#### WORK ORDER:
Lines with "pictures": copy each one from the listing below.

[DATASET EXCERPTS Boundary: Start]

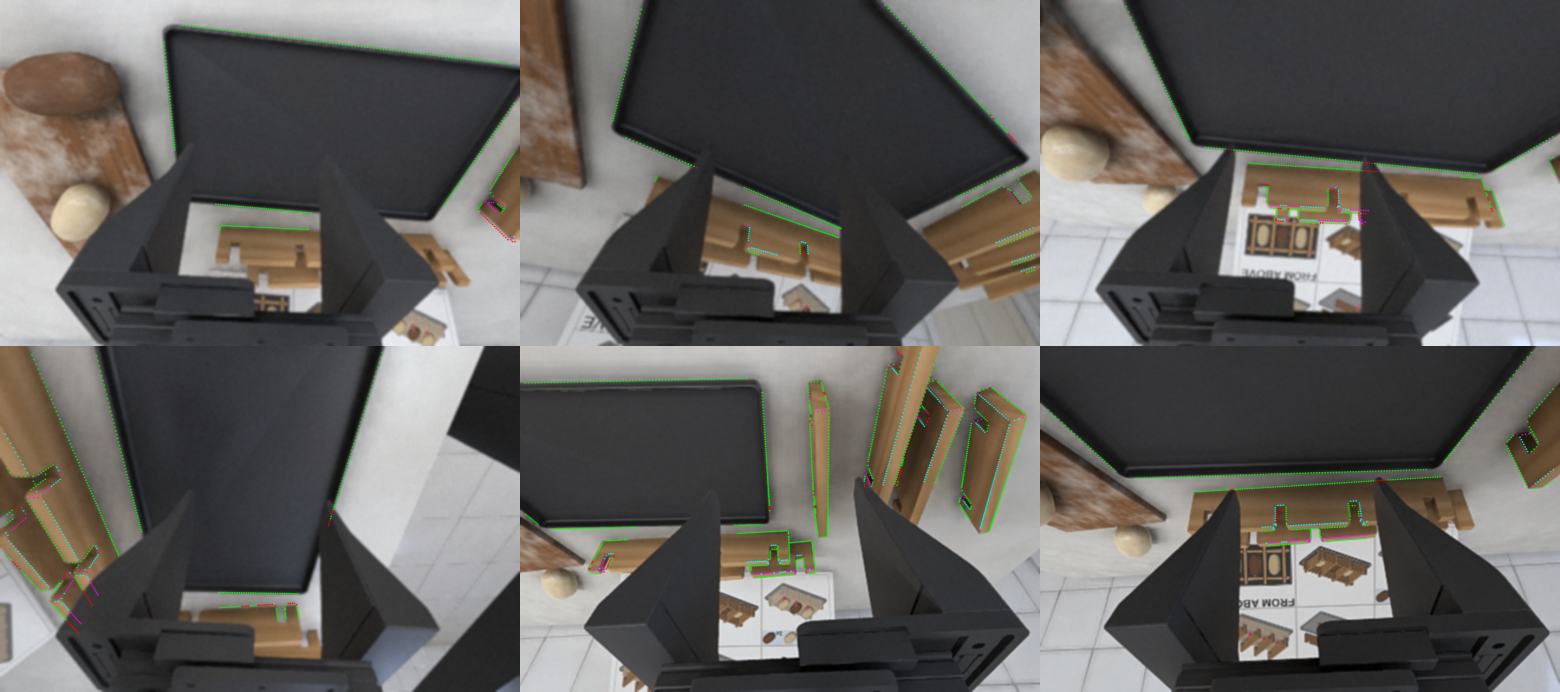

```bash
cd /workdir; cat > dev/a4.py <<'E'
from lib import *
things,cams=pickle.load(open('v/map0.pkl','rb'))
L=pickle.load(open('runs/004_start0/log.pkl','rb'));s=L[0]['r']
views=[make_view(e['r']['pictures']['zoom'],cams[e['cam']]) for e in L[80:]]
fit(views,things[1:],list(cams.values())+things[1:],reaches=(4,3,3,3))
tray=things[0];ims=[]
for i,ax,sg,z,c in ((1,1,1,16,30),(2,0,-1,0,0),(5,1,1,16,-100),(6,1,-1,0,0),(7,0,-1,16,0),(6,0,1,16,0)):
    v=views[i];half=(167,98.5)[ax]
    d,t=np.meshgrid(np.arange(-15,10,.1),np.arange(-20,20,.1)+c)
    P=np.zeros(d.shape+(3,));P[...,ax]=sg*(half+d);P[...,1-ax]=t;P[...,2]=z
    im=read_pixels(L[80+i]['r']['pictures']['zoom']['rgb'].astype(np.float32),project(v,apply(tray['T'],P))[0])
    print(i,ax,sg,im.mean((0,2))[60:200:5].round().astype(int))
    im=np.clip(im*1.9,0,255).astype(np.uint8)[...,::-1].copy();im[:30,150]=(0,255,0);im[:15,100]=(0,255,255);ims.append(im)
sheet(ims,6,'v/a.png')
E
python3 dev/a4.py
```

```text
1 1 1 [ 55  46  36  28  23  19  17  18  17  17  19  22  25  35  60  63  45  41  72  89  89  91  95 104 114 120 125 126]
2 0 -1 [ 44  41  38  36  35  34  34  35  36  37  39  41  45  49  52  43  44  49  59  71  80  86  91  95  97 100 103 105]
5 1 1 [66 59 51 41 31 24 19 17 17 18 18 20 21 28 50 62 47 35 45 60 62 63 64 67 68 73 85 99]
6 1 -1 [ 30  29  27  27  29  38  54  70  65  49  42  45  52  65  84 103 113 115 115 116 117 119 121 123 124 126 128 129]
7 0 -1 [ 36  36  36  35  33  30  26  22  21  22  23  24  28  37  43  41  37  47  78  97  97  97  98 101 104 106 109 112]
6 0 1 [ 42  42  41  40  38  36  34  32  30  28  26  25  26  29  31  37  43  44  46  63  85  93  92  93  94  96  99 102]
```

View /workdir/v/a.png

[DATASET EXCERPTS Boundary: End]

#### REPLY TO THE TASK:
views=[make_view(e['r']['pictures']['zoom'],cams[e['cam']]) for e in L[80:]]
    im=read_pixels(L[80+i]['r']['pictures']['zoom']['rgb'].astype(np.float32),project(v,apply(tray['T'],P))[0])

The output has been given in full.